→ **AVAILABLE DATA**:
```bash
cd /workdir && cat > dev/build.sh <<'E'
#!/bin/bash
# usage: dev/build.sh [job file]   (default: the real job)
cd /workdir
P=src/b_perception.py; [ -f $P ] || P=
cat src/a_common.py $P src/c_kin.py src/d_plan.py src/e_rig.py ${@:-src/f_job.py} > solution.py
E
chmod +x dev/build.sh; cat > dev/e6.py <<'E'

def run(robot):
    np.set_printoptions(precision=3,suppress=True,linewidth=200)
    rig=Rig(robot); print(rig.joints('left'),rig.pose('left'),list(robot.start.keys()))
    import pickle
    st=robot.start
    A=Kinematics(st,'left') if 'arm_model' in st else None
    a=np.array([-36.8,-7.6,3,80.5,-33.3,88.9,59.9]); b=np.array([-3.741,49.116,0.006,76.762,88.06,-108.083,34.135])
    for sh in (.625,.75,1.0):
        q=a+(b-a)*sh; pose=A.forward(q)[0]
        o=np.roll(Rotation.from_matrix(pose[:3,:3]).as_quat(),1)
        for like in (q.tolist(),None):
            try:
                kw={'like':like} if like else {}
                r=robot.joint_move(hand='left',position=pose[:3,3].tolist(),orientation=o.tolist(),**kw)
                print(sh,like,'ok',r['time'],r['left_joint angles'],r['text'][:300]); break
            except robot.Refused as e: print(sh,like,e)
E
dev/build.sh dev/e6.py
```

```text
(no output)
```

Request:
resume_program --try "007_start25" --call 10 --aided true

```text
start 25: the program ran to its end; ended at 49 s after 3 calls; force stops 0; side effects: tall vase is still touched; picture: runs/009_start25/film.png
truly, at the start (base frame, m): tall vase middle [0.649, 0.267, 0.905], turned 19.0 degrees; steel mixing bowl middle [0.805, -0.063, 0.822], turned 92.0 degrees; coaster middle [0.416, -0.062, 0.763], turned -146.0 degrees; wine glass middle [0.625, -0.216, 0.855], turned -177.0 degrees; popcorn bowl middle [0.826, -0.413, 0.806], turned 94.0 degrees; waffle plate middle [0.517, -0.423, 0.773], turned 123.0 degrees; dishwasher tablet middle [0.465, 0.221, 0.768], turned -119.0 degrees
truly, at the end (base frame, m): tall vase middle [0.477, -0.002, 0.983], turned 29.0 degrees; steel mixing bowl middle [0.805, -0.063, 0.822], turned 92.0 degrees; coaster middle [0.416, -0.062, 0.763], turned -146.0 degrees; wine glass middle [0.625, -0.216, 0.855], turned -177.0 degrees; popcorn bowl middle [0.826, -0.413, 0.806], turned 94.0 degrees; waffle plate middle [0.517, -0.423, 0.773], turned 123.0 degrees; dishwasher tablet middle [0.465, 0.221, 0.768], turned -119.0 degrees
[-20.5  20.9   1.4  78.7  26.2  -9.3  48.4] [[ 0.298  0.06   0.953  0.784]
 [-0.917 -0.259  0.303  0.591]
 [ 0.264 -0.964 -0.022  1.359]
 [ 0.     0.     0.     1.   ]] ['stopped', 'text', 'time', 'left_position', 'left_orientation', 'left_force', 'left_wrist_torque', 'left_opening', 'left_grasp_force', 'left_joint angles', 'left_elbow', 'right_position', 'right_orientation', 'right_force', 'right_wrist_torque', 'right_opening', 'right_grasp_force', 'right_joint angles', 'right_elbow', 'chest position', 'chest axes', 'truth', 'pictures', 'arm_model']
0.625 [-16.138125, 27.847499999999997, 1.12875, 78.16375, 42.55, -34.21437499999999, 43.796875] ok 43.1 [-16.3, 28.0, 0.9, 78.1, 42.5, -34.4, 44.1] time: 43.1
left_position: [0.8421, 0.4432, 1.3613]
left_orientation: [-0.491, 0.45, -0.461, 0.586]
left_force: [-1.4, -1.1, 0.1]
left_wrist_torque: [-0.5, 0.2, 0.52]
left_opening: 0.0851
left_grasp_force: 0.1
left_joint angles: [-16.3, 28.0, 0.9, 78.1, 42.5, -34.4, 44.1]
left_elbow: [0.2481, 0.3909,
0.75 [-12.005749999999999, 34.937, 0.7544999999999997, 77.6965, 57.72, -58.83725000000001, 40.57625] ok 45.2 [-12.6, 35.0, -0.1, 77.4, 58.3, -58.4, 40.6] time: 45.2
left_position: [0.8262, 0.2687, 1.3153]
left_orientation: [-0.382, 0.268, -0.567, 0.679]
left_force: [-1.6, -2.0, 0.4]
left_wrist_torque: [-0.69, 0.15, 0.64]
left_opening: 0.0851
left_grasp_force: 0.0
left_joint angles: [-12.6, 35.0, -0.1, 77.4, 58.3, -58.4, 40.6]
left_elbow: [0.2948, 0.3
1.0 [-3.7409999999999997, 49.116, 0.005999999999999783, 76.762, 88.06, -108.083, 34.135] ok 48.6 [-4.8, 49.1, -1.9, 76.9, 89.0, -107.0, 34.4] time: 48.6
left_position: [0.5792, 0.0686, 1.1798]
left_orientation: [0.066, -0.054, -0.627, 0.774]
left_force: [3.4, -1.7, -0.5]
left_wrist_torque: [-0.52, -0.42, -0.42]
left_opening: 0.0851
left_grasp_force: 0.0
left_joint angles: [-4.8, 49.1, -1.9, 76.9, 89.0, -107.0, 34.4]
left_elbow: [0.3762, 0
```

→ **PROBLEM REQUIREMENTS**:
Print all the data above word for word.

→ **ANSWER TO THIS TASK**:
```bash
cd /workdir && cat > dev/build.sh <<'E'
#!/bin/bash
# usage: dev/build.sh [job file]   (default: the real job)
cd /workdir
P=src/b_perception.py; [ -f $P ] || P=
cat src/a_common.py $P src/c_kin.py src/d_plan.py src/e_rig.py ${@:-src/f_job.py} > solution.py
E
chmod +x dev/build.sh; cat > dev/e6.py <<'E'

def run(robot):
    np.set_printoptions(precision=3,suppress=True,linewidth=200)
    rig=Rig(robot); print(rig.joints('left'),rig.pose('left'),list(robot.start.keys()))
    import pickle
    st=robot.start
    A=Kinematics(st,'left') if 'arm_model' in st else None
    a=np.array([-36.8,-7.6,3,80.5,-33.3,88.9,59.9]); b=np.array([-3.741,49.116,0.006,76.762,88.06,-108.083,34.135])
    for sh in (.625,.75,1.0):
        q=a+(b-a)*sh; pose=A.forward(q)[0]
        o=np.roll(Rotation.from_matrix(pose[:3,:3]).as_quat(),1)
        for like in (q.tolist(),None):
            try:
                kw={'like':like} if like else {}
                r=robot.joint_move(hand='left',position=pose[:3,3].tolist(),orientation=o.tolist(),**kw)
                print(sh,like,'ok',r['time'],r['left_joint angles'],r['text'][:300]); break
            except robot.Refused as e: print(sh,like,e)
E
dev/build.sh dev/e6.py
```

```text
(no output)
```

Request:
resume_program --try "007_start25" --call 10 --aided true

```text
start 25: the program ran to its end; ended at 49 s after 3 calls; force stops 0; side effects: tall vase is still touched; picture: runs/009_start25/film.png
truly, at the start (base frame, m): tall vase middle [0.649, 0.267, 0.905], turned 19.0 degrees; steel mixing bowl middle [0.805, -0.063, 0.822], turned 92.0 degrees; coaster middle [0.416, -0.062, 0.763], turned -146.0 degrees; wine glass middle [0.625, -0.216, 0.855], turned -177.0 degrees; popcorn bowl middle [0.826, -0.413, 0.806], turned 94.0 degrees; waffle plate middle [0.517, -0.423, 0.773], turned 123.0 degrees; dishwasher tablet middle [0.465, 0.221, 0.768], turned -119.0 degrees
truly, at the end (base frame, m): tall vase middle [0.477, -0.002, 0.983], turned 29.0 degrees; steel mixing bowl middle [0.805, -0.063, 0.822], turned 92.0 degrees; coaster middle [0.416, -0.062, 0.763], turned -146.0 degrees; wine glass middle [0.625, -0.216, 0.855], turned -177.0 degrees; popcorn bowl middle [0.826, -0.413, 0.806], turned 94.0 degrees; waffle plate middle [0.517, -0.423, 0.773], turned 123.0 degrees; dishwasher tablet middle [0.465, 0.221, 0.768], turned -119.0 degrees
[-20.5  20.9   1.4  78.7  26.2  -9.3  48.4] [[ 0.298  0.06   0.953  0.784]
 [-0.917 -0.259  0.303  0.591]
 [ 0.264 -0.964 -0.022  1.359]
 [ 0.     0.     0.     1.   ]] ['stopped', 'text', 'time', 'left_position', 'left_orientation', 'left_force', 'left_wrist_torque', 'left_opening', 'left_grasp_force', 'left_joint angles', 'left_elbow', 'right_position', 'right_orientation', 'right_force', 'right_wrist_torque', 'right_opening', 'right_grasp_force', 'right_joint angles', 'right_elbow', 'chest position', 'chest axes', 'truth', 'pictures', 'arm_model']
0.625 [-16.138125, 27.847499999999997, 1.12875, 78.16375, 42.55, -34.21437499999999, 43.796875] ok 43.1 [-16.3, 28.0, 0.9, 78.1, 42.5, -34.4, 44.1] time: 43.1
left_position: [0.8421, 0.4432, 1.3613]
left_orientation: [-0.491, 0.45, -0.461, 0.586]
left_force: [-1.4, -1.1, 0.1]
left_wrist_torque: [-0.5, 0.2, 0.52]
left_opening: 0.0851
left_grasp_force: 0.1
left_joint angles: [-16.3, 28.0, 0.9, 78.1, 42.5, -34.4, 44.1]
left_elbow: [0.2481, 0.3909,
0.75 [-12.005749999999999, 34.937, 0.7544999999999997, 77.6965, 57.72, -58.83725000000001, 40.57625] ok 45.2 [-12.6, 35.0, -0.1, 77.4, 58.3, -58.4, 40.6] time: 45.2
left_position: [0.8262, 0.2687, 1.3153]
left_orientation: [-0.382, 0.268, -0.567, 0.679]
left_force: [-1.6, -2.0, 0.4]
left_wrist_torque: [-0.69, 0.15, 0.64]
left_opening: 0.0851
left_grasp_force: 0.0
left_joint angles: [-12.6, 35.0, -0.1, 77.4, 58.3, -58.4, 40.6]
left_elbow: [0.2948, 0.3
1.0 [-3.7409999999999997, 49.116, 0.005999999999999783, 76.762, 88.06, -108.083, 34.135] ok 48.6 [-4.8, 49.1, -1.9, 76.9, 89.0, -107.0, 34.4] time: 48.6
left_position: [0.5792, 0.0686, 1.1798]
left_orientation: [0.066, -0.054, -0.627, 0.774]
left_force: [3.4, -1.7, -0.5]
left_wrist_torque: [-0.52, -0.42, -0.42]
left_opening: 0.0851
left_grasp_force: 0.0
left_joint angles: [-4.8, 49.1, -1.9, 76.9, 89.0, -107.0, 34.4]
left_elbow: [0.3762, 0
```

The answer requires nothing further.